Don McCullin in mostra a Roma: scattare una foto significa fermare il tempo

Don McCullin

Sei sale, sei sezioni e momenti di una lunga carriera fotografica, ma che in tutte le 250 immagini in mostra – anche nelle più tranquille, come le nature morte o i paesaggi della campagna inglese – propone la stessa tensione e sincerità. E’ una rassegna senza filtri, né abbellimenti quella di Don McCullin che si è aperta al Palazzo delle Esposizioni di Roma (fino al 28 gennaio). Fotografo di guerra fra i più grandi del nostro tempo, McCullin in realtà è qualcosa di più di un testimone di conflitti e atrocità. In questa prima grande retrospettiva in Italia – che si riallaccia idealmente all’antologica del 2019 della Tate Britain – si testimonia un percorso iniziato fotografando il suo mondo, una Inghilterra urbana ma subalterna, i senzatetto ai margini della “Swingign London”

Un fotogiornalismo che non esiste più

Quindi il grande balzo nell’attualità, con un viaggio nella Berlino dove si sta costruendo il Muro, separando due mondi. E poi il Vietnam, Cipro in guerra, il Biafra, il Kurdistan represso da Saddam. Un lavoro che è la testimonianza su un fotogiornalismo che non esiste più, sostituito da altre testimonianze, magari più dirette come le immagini scattate con i cellulari o i video ripresi dalle telecamere di sorveglianza. Ma che non possono avere la stessa forza dell’immagine fermata dallo sguardo di un reporter, di una foto che si inserisce in un lavoro di ricerca e che riflette la formazione e le ambizioni di chi la scatta.

Esce anche un libro sull’artista

Per questo è utile e importante il lavoro compiuto con la grande retrospettiva di Roma (che accompagna l’uscita del libro “Don McCullin: Life, Death and Everything in Between”, pubblicato da Gost Books) dove le oltre 250 foto esposte sono anche un racconto umano e artistico. Nelle sale si segue in una cronistoria pubblica e privata la discesa agli inferi del fotografo inglese e il suo tentativo di venirne in qualche modo fuori, prima con la serie dedicata all’Impero romano, avviata negli anni Duemila, e in parallelo con il lavoro da paesaggista della campagna del Somerset. McCullin fotografa monumenti e brughiere come se stesse provando a tenere distanti i fantasmi.

Scattare una foto significa fermare il tempo e farne un ricordo

Ma – come confermano i drammatici bianchi e neri wagneriani – è un compito impossibile.
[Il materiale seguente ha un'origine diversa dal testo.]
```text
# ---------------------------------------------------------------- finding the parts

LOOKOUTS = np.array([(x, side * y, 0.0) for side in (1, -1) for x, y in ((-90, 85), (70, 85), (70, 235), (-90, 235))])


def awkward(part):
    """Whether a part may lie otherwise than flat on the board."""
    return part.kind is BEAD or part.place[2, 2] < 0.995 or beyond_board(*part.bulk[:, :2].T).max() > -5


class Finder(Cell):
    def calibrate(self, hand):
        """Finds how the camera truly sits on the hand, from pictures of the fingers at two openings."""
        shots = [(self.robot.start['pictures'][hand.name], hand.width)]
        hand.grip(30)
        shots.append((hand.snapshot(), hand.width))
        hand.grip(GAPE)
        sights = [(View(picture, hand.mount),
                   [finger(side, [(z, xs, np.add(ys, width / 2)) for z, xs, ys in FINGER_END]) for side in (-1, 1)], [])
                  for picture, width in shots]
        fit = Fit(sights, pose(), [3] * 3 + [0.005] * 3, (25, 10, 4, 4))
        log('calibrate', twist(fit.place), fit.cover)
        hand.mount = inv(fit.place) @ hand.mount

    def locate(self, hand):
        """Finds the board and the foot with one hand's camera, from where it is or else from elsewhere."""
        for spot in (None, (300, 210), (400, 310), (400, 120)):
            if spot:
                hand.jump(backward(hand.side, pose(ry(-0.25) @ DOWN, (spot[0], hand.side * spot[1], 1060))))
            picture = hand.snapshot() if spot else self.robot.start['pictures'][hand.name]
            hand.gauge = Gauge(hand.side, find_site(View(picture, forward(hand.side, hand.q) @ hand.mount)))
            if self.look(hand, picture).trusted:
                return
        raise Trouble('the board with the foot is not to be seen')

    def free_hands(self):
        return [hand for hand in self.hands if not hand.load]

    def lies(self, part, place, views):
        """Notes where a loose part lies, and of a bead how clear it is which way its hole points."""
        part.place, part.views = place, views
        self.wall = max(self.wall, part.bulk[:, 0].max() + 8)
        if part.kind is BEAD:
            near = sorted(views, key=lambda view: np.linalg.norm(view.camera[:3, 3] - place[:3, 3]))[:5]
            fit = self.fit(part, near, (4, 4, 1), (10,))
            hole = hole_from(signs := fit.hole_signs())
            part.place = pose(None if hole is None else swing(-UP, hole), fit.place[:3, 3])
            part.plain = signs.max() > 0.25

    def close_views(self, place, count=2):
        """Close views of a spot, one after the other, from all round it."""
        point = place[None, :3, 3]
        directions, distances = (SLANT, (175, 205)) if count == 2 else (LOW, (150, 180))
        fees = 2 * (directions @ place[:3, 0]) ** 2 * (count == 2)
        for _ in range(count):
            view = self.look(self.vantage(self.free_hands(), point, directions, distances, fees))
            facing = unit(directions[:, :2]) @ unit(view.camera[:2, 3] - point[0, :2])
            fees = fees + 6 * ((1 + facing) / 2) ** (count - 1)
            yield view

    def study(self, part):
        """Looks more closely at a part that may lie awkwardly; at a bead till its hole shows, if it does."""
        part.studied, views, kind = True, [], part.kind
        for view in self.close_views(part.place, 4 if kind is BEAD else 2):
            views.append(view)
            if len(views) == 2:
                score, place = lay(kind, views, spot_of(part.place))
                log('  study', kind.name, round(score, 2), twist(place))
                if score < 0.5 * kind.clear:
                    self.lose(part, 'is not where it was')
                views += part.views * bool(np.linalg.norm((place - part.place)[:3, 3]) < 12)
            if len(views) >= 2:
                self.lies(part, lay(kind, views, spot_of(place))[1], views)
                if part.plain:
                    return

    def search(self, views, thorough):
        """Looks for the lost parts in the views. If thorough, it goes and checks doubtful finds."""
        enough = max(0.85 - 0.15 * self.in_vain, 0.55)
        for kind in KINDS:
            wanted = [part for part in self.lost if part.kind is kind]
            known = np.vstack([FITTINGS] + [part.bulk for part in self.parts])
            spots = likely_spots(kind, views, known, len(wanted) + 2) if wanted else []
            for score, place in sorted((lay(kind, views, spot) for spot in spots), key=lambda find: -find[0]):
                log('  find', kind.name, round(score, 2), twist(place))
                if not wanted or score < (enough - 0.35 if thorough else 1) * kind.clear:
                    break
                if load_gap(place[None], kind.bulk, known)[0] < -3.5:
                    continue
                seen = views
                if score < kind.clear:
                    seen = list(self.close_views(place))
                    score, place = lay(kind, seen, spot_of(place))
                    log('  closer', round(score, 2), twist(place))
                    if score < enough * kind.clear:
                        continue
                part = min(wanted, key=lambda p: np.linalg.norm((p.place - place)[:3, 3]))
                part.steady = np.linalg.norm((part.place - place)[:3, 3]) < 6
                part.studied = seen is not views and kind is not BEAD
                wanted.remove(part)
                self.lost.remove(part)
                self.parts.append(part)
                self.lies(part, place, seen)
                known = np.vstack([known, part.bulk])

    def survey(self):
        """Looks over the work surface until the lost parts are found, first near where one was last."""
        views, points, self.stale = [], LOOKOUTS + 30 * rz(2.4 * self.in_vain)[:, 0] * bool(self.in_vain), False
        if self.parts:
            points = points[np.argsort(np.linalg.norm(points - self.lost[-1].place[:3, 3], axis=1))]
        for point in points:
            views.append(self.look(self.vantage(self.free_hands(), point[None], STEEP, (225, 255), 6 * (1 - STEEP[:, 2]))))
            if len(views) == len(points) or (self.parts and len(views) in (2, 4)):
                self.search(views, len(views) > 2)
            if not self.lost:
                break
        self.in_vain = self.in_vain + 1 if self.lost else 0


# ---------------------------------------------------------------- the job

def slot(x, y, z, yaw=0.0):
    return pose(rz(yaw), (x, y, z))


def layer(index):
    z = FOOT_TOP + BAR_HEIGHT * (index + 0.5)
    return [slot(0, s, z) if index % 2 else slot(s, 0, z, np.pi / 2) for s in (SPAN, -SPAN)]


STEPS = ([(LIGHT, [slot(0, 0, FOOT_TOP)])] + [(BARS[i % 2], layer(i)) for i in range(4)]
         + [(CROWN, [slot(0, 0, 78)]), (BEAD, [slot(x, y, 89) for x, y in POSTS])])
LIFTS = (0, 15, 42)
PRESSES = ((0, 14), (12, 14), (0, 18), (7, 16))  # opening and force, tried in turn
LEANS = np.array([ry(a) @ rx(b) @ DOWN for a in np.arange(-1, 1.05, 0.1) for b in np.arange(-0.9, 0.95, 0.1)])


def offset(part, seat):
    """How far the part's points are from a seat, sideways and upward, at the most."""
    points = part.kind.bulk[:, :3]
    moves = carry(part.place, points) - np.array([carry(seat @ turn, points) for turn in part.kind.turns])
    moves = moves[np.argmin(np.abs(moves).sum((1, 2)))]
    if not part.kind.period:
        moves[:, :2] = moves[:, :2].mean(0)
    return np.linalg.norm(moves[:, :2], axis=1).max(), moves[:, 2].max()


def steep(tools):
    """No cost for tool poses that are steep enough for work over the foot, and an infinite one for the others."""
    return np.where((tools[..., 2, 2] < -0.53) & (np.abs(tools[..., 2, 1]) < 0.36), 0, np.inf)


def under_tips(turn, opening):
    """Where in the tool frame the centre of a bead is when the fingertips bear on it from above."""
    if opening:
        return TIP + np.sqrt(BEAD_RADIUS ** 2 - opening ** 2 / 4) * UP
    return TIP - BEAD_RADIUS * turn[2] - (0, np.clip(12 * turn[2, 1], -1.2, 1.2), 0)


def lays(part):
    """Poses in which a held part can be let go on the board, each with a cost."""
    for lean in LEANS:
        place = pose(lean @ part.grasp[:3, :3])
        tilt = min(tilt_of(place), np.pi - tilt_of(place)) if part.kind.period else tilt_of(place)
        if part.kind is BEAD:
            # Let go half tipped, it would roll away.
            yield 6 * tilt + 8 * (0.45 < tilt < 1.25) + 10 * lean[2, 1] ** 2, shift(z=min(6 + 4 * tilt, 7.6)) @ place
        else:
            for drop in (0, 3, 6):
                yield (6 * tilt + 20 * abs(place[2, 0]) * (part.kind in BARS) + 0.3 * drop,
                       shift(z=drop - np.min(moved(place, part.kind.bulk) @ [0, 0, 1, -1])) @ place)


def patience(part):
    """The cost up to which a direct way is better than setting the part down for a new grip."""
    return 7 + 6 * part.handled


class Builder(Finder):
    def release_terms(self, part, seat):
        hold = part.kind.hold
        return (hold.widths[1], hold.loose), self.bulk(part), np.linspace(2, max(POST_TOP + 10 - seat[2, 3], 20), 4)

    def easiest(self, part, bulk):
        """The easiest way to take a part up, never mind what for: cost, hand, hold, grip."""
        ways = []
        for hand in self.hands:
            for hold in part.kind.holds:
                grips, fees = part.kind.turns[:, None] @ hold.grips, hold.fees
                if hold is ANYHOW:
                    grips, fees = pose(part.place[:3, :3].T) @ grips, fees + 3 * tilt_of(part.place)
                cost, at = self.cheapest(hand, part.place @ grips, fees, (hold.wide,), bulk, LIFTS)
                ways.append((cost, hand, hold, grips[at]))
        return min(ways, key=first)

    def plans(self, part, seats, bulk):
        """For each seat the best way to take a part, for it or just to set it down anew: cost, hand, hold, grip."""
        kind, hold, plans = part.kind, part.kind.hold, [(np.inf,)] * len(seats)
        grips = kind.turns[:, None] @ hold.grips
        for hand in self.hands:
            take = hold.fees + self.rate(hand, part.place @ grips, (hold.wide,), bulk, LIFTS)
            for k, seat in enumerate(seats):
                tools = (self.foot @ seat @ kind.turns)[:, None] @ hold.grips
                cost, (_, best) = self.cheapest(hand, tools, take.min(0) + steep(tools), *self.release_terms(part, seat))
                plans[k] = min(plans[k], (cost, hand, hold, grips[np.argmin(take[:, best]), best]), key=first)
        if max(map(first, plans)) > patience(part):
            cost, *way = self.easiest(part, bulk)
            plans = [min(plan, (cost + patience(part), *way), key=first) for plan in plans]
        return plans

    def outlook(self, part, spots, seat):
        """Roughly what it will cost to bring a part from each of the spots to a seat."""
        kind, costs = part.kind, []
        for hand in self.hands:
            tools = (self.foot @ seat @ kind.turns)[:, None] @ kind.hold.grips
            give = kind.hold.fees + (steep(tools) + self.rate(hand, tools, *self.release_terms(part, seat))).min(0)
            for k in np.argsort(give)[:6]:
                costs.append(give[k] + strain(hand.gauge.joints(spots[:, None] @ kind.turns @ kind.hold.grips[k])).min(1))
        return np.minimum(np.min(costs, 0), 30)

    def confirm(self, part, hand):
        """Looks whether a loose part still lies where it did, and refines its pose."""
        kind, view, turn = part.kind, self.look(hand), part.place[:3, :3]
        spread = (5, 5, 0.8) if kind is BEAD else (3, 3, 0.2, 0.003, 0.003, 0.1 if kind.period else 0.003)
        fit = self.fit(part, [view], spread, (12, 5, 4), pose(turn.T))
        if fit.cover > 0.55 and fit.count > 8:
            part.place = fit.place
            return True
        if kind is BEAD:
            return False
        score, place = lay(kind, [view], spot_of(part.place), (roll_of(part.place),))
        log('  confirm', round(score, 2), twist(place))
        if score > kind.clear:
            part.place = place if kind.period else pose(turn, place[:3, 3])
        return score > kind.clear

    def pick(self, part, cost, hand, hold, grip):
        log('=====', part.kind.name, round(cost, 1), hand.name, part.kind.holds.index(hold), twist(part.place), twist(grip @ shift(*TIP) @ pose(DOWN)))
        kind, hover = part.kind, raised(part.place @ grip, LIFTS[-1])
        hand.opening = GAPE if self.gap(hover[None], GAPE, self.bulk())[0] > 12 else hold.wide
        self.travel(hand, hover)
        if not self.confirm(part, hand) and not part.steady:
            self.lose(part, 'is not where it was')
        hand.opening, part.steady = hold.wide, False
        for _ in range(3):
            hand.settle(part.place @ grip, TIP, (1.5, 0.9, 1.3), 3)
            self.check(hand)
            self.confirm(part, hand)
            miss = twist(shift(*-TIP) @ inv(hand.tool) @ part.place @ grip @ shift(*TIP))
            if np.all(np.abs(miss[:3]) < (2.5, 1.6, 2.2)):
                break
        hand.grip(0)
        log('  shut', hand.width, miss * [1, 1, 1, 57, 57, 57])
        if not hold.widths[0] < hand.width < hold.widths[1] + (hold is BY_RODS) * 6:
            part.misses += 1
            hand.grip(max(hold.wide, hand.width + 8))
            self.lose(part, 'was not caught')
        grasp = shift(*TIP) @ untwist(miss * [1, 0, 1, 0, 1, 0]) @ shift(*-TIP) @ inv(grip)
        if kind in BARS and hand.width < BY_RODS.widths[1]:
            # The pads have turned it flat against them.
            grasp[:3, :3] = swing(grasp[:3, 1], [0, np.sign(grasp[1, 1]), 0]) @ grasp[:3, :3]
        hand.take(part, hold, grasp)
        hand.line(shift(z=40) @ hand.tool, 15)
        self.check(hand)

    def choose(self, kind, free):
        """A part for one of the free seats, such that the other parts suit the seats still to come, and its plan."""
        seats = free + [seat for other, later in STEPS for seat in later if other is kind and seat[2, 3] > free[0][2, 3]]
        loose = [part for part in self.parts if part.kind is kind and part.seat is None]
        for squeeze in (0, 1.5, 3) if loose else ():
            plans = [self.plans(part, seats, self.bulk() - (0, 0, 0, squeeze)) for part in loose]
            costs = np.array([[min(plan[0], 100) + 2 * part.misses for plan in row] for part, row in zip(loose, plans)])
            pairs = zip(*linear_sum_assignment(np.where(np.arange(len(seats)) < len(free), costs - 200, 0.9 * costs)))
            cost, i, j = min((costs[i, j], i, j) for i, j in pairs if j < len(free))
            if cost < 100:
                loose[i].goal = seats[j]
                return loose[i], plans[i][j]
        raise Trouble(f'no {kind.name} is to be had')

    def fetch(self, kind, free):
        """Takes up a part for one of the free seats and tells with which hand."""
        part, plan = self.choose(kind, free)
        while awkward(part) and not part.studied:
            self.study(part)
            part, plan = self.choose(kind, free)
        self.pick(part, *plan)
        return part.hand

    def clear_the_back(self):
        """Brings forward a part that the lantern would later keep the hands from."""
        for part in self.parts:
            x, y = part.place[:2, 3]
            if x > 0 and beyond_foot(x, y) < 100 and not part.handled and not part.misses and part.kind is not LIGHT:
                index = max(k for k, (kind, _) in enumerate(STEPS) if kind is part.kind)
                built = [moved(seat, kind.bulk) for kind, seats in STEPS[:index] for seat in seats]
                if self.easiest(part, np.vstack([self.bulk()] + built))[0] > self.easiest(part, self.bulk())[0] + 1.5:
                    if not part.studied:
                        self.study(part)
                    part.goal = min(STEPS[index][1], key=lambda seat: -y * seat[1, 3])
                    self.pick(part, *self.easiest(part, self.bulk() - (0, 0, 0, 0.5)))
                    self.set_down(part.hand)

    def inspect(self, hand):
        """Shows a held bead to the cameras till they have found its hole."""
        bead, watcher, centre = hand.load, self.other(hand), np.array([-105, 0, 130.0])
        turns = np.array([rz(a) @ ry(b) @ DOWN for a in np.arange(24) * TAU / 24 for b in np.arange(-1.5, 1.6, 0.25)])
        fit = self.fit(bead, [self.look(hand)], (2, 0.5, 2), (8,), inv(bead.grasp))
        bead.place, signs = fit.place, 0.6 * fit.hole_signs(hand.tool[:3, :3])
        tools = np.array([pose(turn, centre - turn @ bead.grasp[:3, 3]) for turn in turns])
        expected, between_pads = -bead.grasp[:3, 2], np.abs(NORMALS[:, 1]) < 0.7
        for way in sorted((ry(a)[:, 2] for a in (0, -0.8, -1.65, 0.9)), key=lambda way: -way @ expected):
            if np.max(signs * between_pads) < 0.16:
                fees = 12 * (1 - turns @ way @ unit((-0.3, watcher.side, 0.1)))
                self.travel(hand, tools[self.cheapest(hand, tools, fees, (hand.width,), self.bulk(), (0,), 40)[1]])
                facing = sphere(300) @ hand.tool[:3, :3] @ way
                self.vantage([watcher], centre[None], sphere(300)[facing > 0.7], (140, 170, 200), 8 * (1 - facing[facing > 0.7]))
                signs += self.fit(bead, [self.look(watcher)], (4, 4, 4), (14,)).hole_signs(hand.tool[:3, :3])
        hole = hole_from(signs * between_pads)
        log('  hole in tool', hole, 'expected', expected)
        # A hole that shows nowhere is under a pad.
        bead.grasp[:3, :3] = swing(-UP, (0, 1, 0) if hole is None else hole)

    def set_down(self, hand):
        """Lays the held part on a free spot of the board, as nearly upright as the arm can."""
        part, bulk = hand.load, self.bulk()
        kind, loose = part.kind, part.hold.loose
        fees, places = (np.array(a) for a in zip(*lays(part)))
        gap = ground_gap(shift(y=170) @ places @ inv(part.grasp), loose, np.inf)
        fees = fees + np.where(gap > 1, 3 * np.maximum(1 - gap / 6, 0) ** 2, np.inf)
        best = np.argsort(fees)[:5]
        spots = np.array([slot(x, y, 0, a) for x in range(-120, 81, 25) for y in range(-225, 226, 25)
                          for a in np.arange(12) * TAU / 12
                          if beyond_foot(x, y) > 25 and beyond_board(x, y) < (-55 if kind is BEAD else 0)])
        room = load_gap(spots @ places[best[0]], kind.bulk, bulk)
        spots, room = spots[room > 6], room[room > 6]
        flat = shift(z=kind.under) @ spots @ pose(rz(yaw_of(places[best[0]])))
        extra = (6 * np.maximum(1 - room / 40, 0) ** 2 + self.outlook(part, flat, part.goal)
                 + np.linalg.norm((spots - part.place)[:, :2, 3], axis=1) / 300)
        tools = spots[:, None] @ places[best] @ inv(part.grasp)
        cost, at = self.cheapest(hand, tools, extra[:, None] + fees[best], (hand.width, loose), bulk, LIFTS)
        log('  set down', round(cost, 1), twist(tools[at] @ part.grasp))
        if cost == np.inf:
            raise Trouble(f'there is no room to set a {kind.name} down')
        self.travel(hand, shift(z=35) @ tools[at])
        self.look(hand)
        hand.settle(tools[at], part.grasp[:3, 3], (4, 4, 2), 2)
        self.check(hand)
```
Nelle didascalie il fotogrado confessa di essere “stufo” di sentirsi in colpa per gli orrori ritratti. “Non ho ucciso quell’uomo nella fotografia, non ho fatto morire io di fame quel bambino”, si dice , spiegando che è “per questa ragione che voglio fotografare paesaggi e fiori”. Ma al tempo stesso – aggiunge – “a volte, mentre cammino nelle brughiere… mi sembra di essere sulla strada di an Loc in Vietnam, e di sentire i gemiti dei soldati sul ciglio”. “Anch’io sto combattendo dentro di me per lasciar andare il passato” confessa, sapendo che è un compito quasi impossibile. Scattare una foto significa fermare il tempo e farne un ricordo: e, che piaccia o meno, i ricordi sono per sempre.